公的年金等に係る雑所得の速算表(令和2年分以後) | |||
公的年金等に係る雑所得以外の所得に係る合計所得金額が1,000万円以下 | |||
年金を受け取る人の年齢 | (a)公的年金等の収入金額の合計額 | (b)割合 | (c)控除額 |
65歳未満 | (公的年金等の収入金額の合計額が600,000円までの場合は所得金額はゼロとなります。) | ||
600,001円から1,299,999円まで | 100% | 600,000円 | |
1,300,000円から4,099,999円まで | 75% | 275,000円 | |
4,100,000円から7,699,999円まで | 85% | 685,000円 | |
7,700,000円から9,999,999円まで | 95% | 1,455,000円 | |
10,000,000円以上 | 100% | 1,955,000円 | |
65歳以上 | (公的年金等の収入金額の合計額が1,100,000円までの場合は、所得金額はゼロとなります。) | ||
1,100,001円から3,299,999円まで | 100% | 1,100,000円 | |
3,300,000円から4,099,999円まで | 75% | 275,000円 | |
4,100,000円から7,699,999円まで | 85% | 685,000円 | |
7,700,000円から9,999,999円まで | 95% | 1,455,000円 | |
10,000,000円以上 | 100% | 1,955,000円 |
■一時払いと年金払いの併用について
iDeCoの受け取り方は一時払いと年金払いが可能です。そして、その2つをうまく組み合わせることも可能です。例えば退職所得控除ぎりぎりまで受け取り、あとは通常の厚生年金などの受け取りがない、60歳から64歳の間に公的年金控除を最大限利用しながら受け取るなども考えられます。
年金払い | 一時払い | |
所得区分 | 雑所得・総合課税 | 退職所得 |
所得控除 | 公的年金等控除 | 退職所得控除 |
概要 | 受け取る期間を設定し、1年に受け取る回数を指定して運営管理機関に請求・均等払い綾均等割合指定で受け取ることができる。 | 運用商品を一括で売却し、税金と手数料を差し引いた金額を受け取る |
■加入可能金額
掛け金 | ||
第一号被保険者 | 自営業者 | 月額6.8万円 |
第二号被保険者 | 会社員・公務員 | 月額1.2万円から2.3万円 |
第三号被保険者 | 専業主婦 | 月額2.3万円 |
第二号被保険者 | 会社に企業年金なし | 月額2.3万円 |
企業型確定拠出年金に加入している | 月額2万円 | |
確定給付企業年金と企業型確定拠出年金に加入している | 月額1.2万円 | |
企業型確定拠出年金に加入している | 月額1.2万円 | |
公務員 | 月額1.2万円 |
■運用について長期・つみたて・集中投資
一般的に積立投資は長期・つみたて・分散投資を進められる。しかしその一方ドルコスト平均法の説明も受け、投資対象はリスクが高いほうが良いと教えられる。
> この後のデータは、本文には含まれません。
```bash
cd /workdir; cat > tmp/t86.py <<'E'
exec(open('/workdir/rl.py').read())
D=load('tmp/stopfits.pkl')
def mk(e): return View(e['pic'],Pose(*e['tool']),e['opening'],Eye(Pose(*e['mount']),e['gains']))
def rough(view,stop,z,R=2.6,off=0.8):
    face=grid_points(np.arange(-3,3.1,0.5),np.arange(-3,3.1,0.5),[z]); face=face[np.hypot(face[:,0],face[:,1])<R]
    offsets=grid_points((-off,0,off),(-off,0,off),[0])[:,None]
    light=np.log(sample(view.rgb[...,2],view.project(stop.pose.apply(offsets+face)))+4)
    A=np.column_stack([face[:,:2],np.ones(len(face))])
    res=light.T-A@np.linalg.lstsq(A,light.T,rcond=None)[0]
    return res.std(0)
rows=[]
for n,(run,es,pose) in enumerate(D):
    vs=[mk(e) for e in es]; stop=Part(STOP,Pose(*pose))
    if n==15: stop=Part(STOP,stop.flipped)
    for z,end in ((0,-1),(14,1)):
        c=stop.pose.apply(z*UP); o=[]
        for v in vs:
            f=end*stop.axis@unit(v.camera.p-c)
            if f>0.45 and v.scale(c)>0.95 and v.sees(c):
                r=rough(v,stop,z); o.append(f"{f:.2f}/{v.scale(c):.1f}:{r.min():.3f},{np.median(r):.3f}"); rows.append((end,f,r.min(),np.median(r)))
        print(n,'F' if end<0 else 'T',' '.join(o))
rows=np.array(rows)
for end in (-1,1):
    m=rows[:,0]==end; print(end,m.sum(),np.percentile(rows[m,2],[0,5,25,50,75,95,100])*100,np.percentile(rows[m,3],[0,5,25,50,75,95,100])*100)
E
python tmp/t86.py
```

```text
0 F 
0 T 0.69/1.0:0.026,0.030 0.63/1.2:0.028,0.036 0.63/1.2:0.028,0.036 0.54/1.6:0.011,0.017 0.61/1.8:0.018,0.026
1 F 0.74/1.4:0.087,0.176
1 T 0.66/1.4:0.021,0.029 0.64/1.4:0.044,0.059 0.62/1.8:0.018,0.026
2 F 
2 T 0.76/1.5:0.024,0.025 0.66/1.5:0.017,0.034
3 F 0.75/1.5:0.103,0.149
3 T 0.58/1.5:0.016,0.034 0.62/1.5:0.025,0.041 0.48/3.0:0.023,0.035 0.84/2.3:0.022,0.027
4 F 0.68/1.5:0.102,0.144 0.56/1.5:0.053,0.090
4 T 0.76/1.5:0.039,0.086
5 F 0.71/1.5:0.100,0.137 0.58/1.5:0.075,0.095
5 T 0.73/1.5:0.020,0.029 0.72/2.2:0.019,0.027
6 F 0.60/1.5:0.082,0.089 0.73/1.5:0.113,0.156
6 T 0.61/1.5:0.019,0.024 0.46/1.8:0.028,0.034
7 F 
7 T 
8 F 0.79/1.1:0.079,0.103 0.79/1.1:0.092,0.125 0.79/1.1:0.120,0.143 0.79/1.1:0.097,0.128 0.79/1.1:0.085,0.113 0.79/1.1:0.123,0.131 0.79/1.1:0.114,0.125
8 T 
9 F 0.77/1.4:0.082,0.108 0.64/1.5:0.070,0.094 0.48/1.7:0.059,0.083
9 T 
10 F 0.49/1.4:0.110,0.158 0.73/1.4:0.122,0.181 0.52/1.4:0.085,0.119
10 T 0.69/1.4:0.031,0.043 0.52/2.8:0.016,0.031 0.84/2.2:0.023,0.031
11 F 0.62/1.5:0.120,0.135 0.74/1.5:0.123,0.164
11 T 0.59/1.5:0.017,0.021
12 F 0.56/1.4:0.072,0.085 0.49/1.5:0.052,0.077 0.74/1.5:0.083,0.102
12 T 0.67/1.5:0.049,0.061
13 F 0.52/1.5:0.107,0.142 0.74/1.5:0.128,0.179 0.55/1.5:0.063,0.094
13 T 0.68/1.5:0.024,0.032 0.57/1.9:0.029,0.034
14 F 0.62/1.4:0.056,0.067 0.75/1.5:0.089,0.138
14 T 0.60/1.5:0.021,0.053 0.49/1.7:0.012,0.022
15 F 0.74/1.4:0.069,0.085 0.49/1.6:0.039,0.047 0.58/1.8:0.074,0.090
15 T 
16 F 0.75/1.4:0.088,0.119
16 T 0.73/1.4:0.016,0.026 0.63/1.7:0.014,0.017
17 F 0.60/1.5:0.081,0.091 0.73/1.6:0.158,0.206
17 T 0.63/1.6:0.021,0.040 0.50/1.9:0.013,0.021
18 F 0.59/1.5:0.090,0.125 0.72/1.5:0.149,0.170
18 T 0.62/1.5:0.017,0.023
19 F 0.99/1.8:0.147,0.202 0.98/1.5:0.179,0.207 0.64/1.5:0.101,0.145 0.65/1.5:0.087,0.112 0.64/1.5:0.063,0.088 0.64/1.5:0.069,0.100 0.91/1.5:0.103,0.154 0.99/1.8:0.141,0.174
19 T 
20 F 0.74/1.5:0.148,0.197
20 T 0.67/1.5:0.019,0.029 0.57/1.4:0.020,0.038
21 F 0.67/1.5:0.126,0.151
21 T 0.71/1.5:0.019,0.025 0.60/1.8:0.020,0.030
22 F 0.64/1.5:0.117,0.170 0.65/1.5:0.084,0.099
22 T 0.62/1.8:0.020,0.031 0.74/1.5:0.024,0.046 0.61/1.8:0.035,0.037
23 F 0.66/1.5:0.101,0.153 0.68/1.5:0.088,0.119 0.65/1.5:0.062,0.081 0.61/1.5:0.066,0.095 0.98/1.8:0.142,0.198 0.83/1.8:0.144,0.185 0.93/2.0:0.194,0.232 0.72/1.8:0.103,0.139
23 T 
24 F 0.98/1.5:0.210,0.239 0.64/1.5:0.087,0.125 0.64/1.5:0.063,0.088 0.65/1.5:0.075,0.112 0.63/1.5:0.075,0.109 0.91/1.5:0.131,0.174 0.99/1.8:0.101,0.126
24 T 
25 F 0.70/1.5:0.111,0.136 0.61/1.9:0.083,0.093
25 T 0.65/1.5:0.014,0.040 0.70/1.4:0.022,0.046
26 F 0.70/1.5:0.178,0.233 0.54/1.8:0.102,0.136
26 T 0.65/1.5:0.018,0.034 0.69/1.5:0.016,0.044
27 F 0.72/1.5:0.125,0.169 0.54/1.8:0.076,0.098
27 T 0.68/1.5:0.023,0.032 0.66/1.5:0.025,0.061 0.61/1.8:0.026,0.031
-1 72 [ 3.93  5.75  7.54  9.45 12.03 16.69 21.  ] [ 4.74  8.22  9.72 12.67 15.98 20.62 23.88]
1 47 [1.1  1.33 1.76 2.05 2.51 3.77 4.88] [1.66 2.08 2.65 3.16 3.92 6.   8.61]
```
そこで実は積立投資の極意は実は長期・つみたて・集中投資であることを説明した。
通常分散投資は一括投資の場合に利用される。これは一括投資はタイミングを計らないため、どの資産が割高だかわからないためだ。一方積立投資は同じ銘柄を時間をずらしながら投資することでリスクを下げる手法だ。投資タイミングをずらせば高根図髪を避け、割安なタイミングで多くの株数を購入することができる。
そのため積立投資と分散投資はそこまで相性が良くないといえる。基本的には値動きの荒い株をコツ孤島t見立てしていくことが良いと思われる。